In the prior example, we assumed the population variances were equal. However, when looking at the box plot of the data or the sample standard deviations, it appears that the import cars have more variability MPG than domestic cars, which would violate the assumption of equal variances required for the Pooled Variance \(t\)‐test.

Fortunately, there is an alternative model that has been developed for when population variances are unequal, called the Behrens‐Fisher model ⁸¹, or the unequal variances \(t\)‐test.

Unequal variance \(t\)‐test to compare the means for two independent populations

Model Assumptions

Independent Sampling
\(\overline{X}_{1}-\overline{X}_{2}\) approximately Normal
\(\sigma_{1}^{2} \neq \sigma_{2}^{2}\)

Test Statistic

\(t^{\prime}=\dfrac{\left(\bar{X}_{1}-\bar{X}_{2}\right)-\left(\mu_{1}-\mu_{2}\right)}{\sqrt{\frac{s_{1}^{2}}{n_{1}}+\frac{s_{2}^{2}}{n_{2}}}}\)
\(d f=\dfrac{\left(\frac{s_{1}^{2}}{n_{1}}+\frac{s_{2}^{2}}{n_{2}}\right)^{2}}{\left[\frac{\left(s_{1}^{2} / n_{1}\right)^{2}}{\left(n_{1}-1\right)}+\frac{\left(s_{2}^{2} / n_{2}\right)^{2}}{\left(n_{2}-1\right)}\right]}\)

The degrees of freedom will be less than or equal to \(n_{1}+n_{2}-2\), so this test will usually have less power than the pooled variance \(t\)‐test.

Example: Fuel economy

We will repeat the prior example to see if we can support the claim that imported compact cars have higher mean MPG when compared to domestic compact cars. This time we will assume that the population variances are not equal.

Solution

Design

Again we will let domestic cars be population 2.

Research Hypotheses:

\(H_o: \mu_{1} \leq \mu_{2}\) (Imported compact cars do not have a higher mean MPG)

\(H_a: \mu_{1} > \mu_{2}\) (Imported compact cars have a higher mean MPG)

We will assume the population variances are unequal \(\sigma_{1}^{2} \neq \sigma_{2}^{2}\), so the model will be an unequal variance \(t\)‐test.

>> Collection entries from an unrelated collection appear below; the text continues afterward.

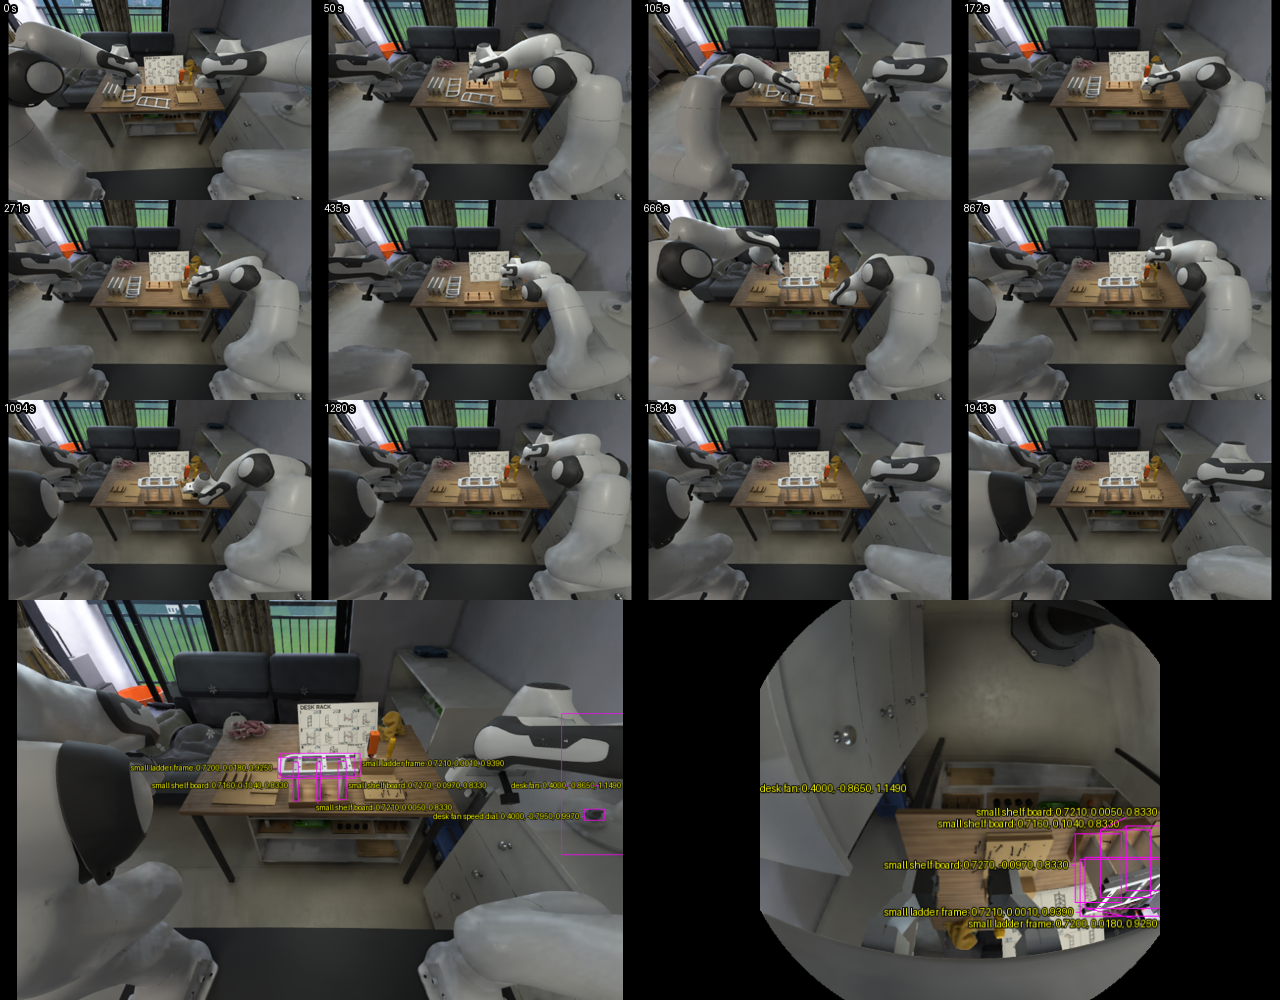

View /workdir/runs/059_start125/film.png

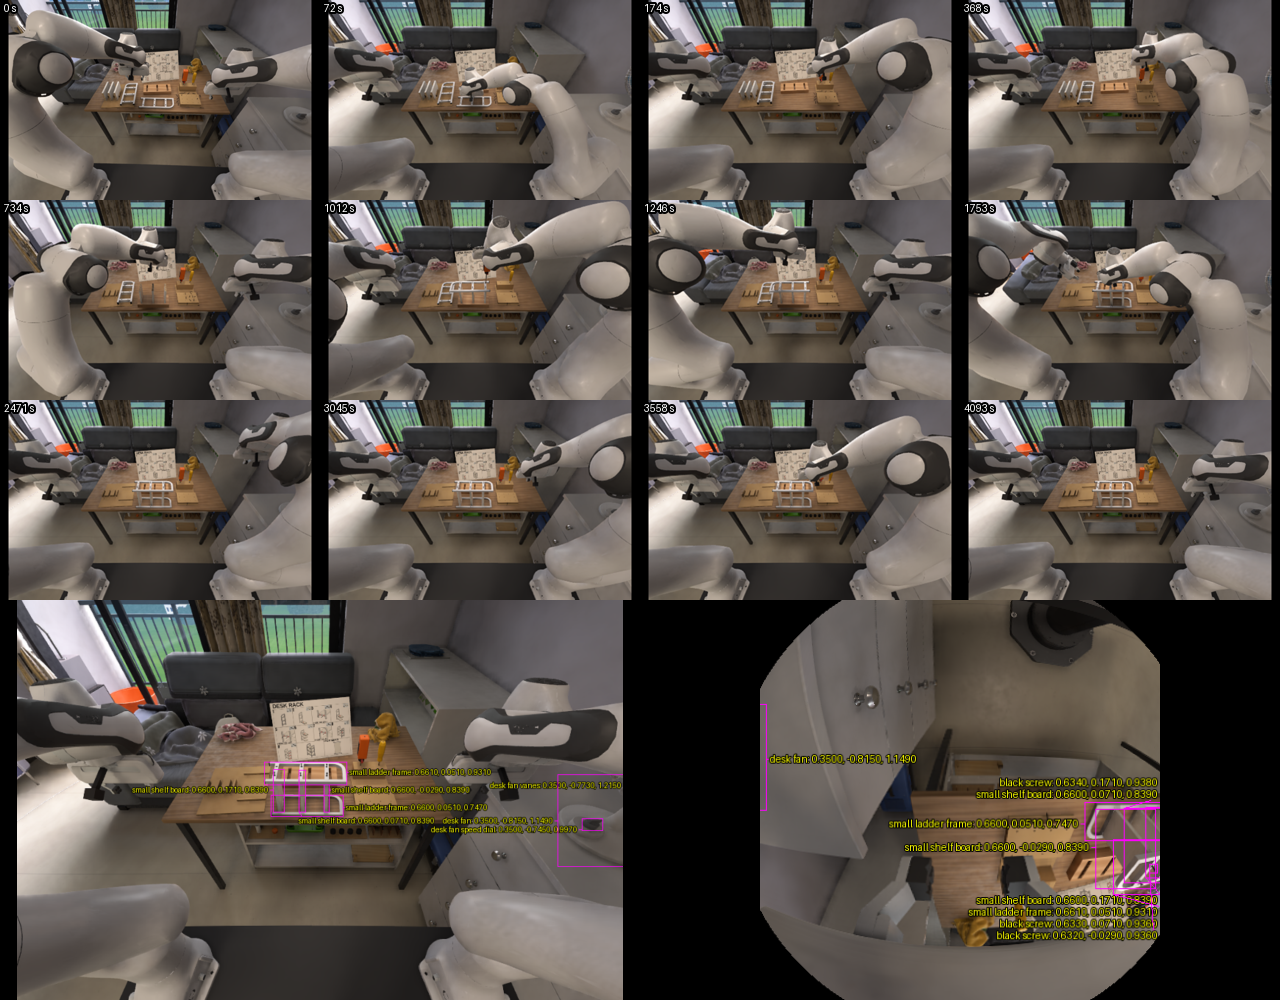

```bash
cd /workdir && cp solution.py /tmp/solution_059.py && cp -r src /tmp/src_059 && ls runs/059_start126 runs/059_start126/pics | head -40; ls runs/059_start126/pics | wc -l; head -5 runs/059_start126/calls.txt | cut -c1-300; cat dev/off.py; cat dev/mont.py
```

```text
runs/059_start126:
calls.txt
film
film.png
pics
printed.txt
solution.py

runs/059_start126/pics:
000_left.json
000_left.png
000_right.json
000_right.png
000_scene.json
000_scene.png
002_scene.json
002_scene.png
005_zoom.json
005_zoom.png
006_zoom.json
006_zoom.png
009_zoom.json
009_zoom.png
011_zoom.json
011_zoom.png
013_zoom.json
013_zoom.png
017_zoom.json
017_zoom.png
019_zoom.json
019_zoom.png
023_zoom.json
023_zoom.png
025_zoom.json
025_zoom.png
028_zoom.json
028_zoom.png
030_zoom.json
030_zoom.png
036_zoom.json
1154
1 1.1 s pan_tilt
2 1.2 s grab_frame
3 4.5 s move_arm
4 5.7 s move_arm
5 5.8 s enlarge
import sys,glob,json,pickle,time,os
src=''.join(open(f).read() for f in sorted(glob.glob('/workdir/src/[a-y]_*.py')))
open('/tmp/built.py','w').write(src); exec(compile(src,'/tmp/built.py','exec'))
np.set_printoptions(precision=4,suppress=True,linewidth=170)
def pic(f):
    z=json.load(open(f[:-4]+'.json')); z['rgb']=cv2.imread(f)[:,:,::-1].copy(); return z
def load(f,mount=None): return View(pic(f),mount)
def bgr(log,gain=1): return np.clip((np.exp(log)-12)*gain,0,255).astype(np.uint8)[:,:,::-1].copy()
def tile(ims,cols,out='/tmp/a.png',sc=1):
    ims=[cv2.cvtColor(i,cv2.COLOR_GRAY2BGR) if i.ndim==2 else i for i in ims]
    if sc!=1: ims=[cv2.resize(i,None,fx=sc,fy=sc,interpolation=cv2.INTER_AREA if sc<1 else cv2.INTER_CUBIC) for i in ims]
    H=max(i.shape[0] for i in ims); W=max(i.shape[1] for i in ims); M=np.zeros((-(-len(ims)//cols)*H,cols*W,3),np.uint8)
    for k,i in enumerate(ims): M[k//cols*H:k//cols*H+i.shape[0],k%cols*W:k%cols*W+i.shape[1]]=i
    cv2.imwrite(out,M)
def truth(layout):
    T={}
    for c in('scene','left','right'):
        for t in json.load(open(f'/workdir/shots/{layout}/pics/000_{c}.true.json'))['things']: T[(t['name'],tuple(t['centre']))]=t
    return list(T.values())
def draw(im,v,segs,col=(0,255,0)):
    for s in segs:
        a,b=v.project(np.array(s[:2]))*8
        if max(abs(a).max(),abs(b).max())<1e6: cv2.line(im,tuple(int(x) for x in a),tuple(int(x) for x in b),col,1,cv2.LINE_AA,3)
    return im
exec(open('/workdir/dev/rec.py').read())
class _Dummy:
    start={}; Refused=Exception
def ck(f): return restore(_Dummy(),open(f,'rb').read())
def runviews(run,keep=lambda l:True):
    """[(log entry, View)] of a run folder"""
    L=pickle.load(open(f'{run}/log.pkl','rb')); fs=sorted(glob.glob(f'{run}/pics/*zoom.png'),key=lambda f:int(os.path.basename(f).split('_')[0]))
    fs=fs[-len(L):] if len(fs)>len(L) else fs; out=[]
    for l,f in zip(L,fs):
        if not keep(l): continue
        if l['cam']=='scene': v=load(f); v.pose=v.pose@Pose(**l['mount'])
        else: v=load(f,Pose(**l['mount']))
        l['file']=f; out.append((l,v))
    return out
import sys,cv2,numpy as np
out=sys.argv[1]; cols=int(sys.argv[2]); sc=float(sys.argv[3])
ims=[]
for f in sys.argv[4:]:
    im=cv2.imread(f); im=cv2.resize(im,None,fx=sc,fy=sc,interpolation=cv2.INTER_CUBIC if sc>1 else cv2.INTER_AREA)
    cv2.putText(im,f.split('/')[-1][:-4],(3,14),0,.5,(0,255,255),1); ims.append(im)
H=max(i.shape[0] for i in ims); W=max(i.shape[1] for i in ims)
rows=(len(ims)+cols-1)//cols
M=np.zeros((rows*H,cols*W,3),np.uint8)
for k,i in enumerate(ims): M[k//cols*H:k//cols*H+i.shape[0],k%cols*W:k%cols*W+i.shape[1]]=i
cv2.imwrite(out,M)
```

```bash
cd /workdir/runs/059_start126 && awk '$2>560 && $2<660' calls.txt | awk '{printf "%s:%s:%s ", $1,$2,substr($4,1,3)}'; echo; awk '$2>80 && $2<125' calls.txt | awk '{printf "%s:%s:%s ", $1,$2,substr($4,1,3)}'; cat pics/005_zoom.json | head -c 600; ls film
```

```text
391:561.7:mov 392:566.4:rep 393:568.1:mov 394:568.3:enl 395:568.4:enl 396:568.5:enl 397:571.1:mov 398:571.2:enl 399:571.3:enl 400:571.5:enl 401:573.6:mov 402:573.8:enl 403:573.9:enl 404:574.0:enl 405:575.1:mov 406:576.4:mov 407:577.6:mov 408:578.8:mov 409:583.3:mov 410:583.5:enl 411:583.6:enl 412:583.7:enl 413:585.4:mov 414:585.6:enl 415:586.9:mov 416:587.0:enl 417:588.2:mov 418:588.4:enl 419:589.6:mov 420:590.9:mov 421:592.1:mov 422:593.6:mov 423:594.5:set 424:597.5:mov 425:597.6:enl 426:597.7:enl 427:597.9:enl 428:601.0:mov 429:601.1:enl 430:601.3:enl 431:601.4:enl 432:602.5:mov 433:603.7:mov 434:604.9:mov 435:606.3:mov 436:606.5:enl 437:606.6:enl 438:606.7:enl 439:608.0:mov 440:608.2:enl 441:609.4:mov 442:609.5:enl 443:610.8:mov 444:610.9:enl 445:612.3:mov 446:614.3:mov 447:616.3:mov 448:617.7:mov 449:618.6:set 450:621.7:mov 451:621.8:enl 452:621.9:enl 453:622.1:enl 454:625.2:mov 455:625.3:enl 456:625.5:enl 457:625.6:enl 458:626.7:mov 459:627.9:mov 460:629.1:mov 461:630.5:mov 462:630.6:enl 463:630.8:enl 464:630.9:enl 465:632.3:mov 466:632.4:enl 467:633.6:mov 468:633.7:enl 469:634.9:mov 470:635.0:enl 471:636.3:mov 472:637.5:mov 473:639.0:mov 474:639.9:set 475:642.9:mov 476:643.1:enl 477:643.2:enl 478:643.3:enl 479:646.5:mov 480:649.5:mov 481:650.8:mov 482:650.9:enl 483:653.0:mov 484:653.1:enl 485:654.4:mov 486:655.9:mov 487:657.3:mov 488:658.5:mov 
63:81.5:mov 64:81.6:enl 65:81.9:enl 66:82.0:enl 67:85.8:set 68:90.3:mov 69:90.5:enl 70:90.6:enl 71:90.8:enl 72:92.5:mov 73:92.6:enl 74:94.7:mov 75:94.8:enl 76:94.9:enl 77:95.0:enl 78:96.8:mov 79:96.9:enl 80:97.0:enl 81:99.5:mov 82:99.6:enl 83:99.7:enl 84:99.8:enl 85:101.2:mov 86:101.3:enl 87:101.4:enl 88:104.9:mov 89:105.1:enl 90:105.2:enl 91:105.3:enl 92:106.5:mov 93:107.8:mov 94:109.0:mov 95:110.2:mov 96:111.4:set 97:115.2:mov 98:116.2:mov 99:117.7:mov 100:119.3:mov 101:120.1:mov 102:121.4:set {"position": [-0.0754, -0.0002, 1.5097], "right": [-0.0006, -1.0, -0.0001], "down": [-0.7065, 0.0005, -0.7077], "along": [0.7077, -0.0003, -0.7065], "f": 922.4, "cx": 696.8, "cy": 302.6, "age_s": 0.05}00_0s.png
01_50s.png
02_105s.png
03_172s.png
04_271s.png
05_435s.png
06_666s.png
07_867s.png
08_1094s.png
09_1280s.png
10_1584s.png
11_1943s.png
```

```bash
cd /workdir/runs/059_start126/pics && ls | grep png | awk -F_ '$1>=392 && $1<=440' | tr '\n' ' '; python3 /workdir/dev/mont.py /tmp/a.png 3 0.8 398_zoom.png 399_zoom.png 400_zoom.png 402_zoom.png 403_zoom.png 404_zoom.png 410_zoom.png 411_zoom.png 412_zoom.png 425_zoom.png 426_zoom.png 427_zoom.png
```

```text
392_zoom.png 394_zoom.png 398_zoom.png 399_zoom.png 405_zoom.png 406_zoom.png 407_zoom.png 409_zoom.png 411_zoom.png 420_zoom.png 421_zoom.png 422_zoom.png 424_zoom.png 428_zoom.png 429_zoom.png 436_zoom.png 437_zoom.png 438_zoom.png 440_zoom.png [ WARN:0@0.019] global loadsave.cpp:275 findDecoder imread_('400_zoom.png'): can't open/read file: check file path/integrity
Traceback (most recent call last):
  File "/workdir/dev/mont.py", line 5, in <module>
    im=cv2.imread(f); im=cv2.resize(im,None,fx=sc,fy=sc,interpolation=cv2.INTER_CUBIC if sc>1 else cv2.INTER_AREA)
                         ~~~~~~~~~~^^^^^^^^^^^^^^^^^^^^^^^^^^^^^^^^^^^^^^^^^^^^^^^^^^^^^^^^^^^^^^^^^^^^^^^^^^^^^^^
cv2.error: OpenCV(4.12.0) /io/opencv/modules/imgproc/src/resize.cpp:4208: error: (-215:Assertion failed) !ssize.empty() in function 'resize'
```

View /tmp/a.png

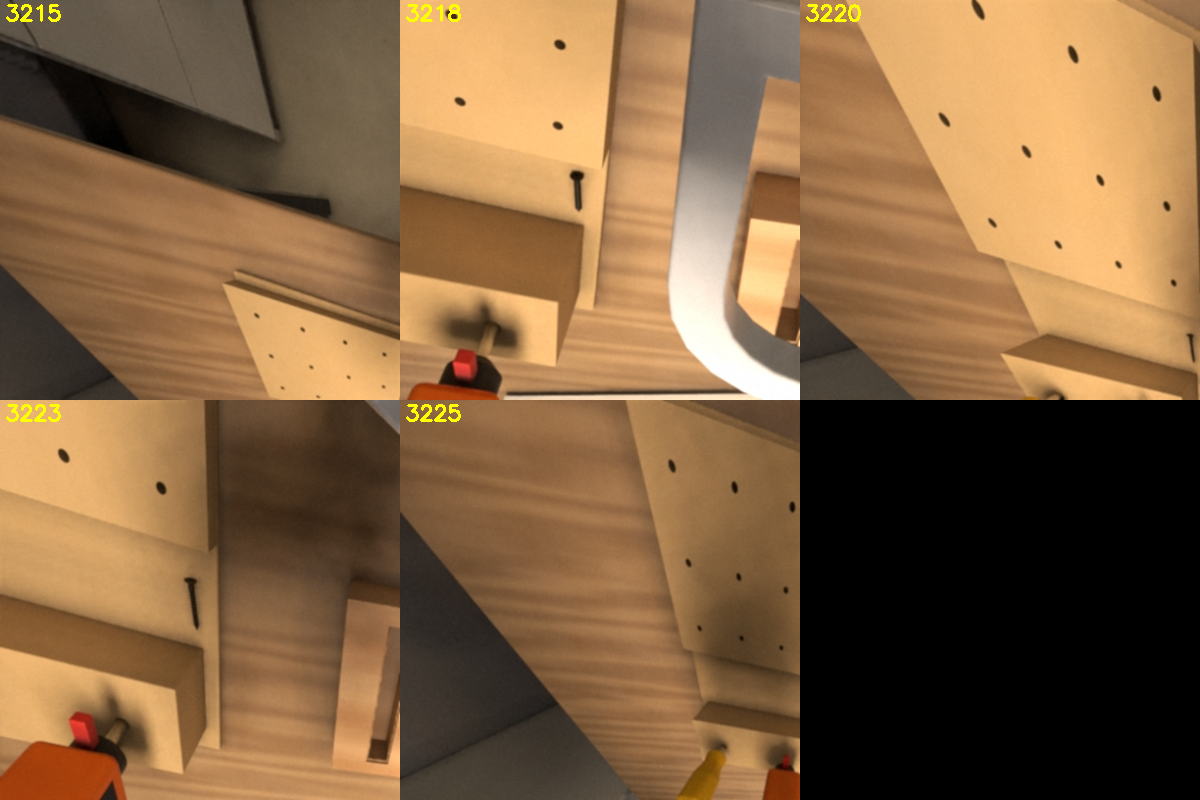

This model is appropriate if the distribution of the differences of sample means is approximately Normal from the Central Limit Theorem. A one‐tailed test is selected based on \(H_a\).

Type I error would be to reject the Null Hypothesis and claim imports have a higher mean MPG, when they do not have higher MPG. The test will be run at a level of significance (\(\alpha\)) of 5%. The degrees of freedom for this test is 16 (see calculation below), so the decision rule under the critical value method would be to reject \(H_o\) when \(t > 1.746\). The decision under the \(p\)‐value method is to reject \(H_o\) if the \(p\)‐value is < \(\alpha\)

Data/Results

\(d f=\dfrac{\left(\frac{2.16^{2}}{15}+\frac{3.86^{2}}{12}\right)^{2}}{\left[\frac{\left(2.16^{2} / 15\right)^{2}}{(15-1)}+\frac{\left(3.86^{2} / 12\right)^{2}}{(12-1)}\right]}=16\)

\(t=\dfrac{(35.76-33.59)-0}{\sqrt{\frac{2.16^{2}}{15}+\frac{3.86^{2}}{12}}}=1.74\)

Since 1.74 <1.746, the decision would be to Fail to Reject \(H_o\). Also the \(p\)‐value is calculated to be .0504 which again shows that the result is not significant (barely) at the 5% level.

Conclusion

Insufficient evidence to claim imported compact cars have a significantly higher mean MPG rating when compared to domestic cars.

You can see the lower power of this test when compared to the pooled variance \(t\)‐test example where Ho was rejected. We always prefer to run the test with higher power when appropriate.